There are two causes of eyelid drooping, one of which is excess skin folds which require blepharoplasty and the other is a drooping eyelid called ptosis where the thin muscle which lifts the eyelid has thinned further and no longer holds the eyelid up in its normal position and they appear droopy.
In this group of patients aged with ptosis, the appearance is such that there is a lot of skin showing on your upper eyelids and the contour of the upper lid is rather flat, and the area between the lid and the brow is a bit sunken and hollowed. In this group of patients aged 65 to 80, I have to assess them and decide whether they require brow surgery or eyelid surgery or a combination of both.
Increasingly I am finding that patients only require eyelid surgery as the aim is to help them to look more natural and more like themselves, but without the drooping eyelids. Once I have lifted the eyelids, their hyper eyebrow elevation will reduce, and they will feel less tired because they no longer have to have all the effort of lifting the eyelids during the day.
In patients aged 65 to 85 with ptosis, I can carry out the surgery under local anaesthetic as a day case at Clinica London. They can have a normal breakfast on the day of surgery. We admit them about an hour before to see the nurse and I go through the consent process with them.
We take them through to the treatment operating room and prepare them for the surgery with the prepping and draping and marking. I mark the eyelids in a sitting position so I can get the best possible natural skin crease height, restoring the height that they previously had.

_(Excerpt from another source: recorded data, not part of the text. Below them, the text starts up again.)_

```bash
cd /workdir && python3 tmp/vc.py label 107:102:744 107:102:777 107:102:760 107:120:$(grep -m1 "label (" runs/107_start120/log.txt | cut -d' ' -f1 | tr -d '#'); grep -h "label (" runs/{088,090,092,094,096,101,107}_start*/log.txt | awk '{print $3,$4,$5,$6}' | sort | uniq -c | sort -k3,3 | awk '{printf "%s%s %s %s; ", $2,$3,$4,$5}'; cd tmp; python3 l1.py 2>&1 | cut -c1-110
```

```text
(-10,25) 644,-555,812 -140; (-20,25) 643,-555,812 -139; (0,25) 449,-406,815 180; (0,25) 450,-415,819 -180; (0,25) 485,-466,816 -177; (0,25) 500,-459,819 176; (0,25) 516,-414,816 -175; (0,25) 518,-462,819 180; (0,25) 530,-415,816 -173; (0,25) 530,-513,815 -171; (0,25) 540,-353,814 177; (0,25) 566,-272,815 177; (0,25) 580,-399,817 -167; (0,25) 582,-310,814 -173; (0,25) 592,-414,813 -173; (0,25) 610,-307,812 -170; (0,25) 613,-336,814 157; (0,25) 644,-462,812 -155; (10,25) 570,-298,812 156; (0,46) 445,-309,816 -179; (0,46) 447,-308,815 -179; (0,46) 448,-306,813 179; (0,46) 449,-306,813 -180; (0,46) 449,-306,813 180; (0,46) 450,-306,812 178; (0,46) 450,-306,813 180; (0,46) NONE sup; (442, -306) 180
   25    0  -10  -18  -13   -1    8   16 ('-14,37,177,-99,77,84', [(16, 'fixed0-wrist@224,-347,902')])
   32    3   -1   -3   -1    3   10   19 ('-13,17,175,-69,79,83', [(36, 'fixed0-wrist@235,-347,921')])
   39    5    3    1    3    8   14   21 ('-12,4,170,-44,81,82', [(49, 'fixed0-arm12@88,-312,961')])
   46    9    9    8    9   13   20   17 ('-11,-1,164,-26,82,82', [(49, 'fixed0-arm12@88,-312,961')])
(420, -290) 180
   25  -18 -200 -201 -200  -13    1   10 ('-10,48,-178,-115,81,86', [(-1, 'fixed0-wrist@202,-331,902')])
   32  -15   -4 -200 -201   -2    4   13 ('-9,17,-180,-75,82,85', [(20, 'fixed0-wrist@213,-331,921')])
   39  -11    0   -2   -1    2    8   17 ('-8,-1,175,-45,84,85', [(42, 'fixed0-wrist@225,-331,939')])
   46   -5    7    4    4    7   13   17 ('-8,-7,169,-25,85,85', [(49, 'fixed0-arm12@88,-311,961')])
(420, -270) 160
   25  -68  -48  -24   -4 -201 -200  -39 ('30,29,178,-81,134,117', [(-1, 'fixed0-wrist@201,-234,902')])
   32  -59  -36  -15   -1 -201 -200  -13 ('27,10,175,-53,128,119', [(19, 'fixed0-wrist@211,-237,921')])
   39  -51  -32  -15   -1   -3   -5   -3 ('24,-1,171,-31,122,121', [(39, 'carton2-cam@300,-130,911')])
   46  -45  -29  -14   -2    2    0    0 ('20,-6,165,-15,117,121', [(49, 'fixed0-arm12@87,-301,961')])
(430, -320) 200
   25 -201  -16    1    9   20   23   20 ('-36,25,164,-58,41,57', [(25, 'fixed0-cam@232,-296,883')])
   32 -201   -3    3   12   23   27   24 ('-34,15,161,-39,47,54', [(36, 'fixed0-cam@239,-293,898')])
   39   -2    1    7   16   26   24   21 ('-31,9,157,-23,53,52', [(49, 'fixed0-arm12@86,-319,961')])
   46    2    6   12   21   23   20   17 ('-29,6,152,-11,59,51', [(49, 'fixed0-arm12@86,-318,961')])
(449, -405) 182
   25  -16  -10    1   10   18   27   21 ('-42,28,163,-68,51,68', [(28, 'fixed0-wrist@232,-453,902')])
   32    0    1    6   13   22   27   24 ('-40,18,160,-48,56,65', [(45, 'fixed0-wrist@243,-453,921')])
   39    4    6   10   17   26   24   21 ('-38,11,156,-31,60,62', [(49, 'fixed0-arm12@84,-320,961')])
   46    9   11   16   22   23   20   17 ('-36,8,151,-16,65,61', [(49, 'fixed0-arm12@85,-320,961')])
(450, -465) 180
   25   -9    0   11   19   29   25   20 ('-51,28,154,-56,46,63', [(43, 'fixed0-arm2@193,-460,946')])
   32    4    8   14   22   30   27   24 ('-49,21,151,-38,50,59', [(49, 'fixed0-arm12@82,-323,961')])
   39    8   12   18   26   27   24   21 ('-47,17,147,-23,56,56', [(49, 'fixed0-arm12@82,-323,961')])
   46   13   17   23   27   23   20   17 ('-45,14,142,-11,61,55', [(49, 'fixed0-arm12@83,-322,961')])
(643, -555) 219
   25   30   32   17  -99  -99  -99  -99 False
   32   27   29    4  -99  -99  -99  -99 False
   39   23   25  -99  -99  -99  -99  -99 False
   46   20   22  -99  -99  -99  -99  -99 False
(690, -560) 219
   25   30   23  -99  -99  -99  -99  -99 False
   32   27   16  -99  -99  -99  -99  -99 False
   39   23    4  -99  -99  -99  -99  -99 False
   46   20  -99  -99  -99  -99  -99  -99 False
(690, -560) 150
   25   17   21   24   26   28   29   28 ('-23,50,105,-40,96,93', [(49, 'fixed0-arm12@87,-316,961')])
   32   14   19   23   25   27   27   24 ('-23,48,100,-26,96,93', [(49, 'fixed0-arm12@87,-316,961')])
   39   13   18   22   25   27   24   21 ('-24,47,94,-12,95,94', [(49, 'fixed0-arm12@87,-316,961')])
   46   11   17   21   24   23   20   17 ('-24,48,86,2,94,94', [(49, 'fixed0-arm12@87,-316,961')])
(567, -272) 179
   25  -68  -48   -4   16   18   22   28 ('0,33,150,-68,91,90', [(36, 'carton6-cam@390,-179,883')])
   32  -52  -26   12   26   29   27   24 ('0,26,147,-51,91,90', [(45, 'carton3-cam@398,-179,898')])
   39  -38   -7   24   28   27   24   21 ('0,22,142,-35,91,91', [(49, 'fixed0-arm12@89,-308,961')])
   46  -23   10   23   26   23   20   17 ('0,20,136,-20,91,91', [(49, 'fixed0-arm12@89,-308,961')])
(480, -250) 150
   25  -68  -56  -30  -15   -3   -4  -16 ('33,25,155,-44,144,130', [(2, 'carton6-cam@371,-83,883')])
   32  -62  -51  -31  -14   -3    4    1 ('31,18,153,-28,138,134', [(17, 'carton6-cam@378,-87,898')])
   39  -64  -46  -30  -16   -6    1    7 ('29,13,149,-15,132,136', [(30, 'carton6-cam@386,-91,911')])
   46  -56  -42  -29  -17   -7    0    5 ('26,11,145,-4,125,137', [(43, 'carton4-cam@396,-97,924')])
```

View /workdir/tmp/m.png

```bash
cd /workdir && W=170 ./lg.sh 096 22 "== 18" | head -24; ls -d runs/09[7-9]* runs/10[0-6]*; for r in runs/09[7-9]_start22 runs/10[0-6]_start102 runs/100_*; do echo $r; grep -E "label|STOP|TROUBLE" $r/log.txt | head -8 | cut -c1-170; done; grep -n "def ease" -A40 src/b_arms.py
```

I then proceed to try and restore the eyelid height and contour through ptosis eyelid surgery. There are two ways of doing ptosis eyelids surgery, one from the front of the eyelid through the skin and the other through the undersurface of the eyelid called the posterior approach.
In this blog post, I am going to talk more about the front of the eyelid approach, which is a small fine incision hidden within the skin crease of the upper eyelid. Through that little skin incision – and the skin is indeed very thin in the older person – I then encounter the underlying thin muscle called the orbicularis.
I go through that muscle to prepare the upper eyelid fibrous plate called the tarsus plate to receive some stitches and advance the levator muscle. I do the surgery with infiltrative and topical local anaesthetic, and it takes up to an hour. If I need to do two sides, this may be an hour and a half. Very often I have to combine ptosis surgery with an upper eyelid blepharoplasty in the same operation so that I can remove some excess skin which is causing hooding.
After the surgery, I do not repair eyes, but just put Cartella shields on as then the patients feel less claustrophobic. I will have used a combination stitches and TISSEEL fibrin adhesive, so the wounds are quite secure. However, I keep them at Clinica London for an hour after the surgery in the recovery room. We give them a hot cup of tea and a sandwich. Once I know that they are well settled, and their eyelids are comfortable, then they can go home either with the eye shields on or behind some dark glasses.
It is imperative that all patients having ptosis eyelid surgery in the age group of 65-85 go home accompanied with a friend, neighbour or member of the family and that they are not alone at home that night. Otherwise, we have to arrange a local hospital stay.
We are always in contact after the surgery to know how they get on. The patient has to sleep the first night propped up and then after that they can wear dark glasses during the day, and the plastic shields at night to protect the eyes against the pillow or another person’s elbow, and then they return in one week to have the stitches out.
As you can see, drooping eyelids are different in the younger group compared to the much older group. There is also a group in the middle-aged 45 to 65 who get ptosis, and I will be writing about them in my next blog post.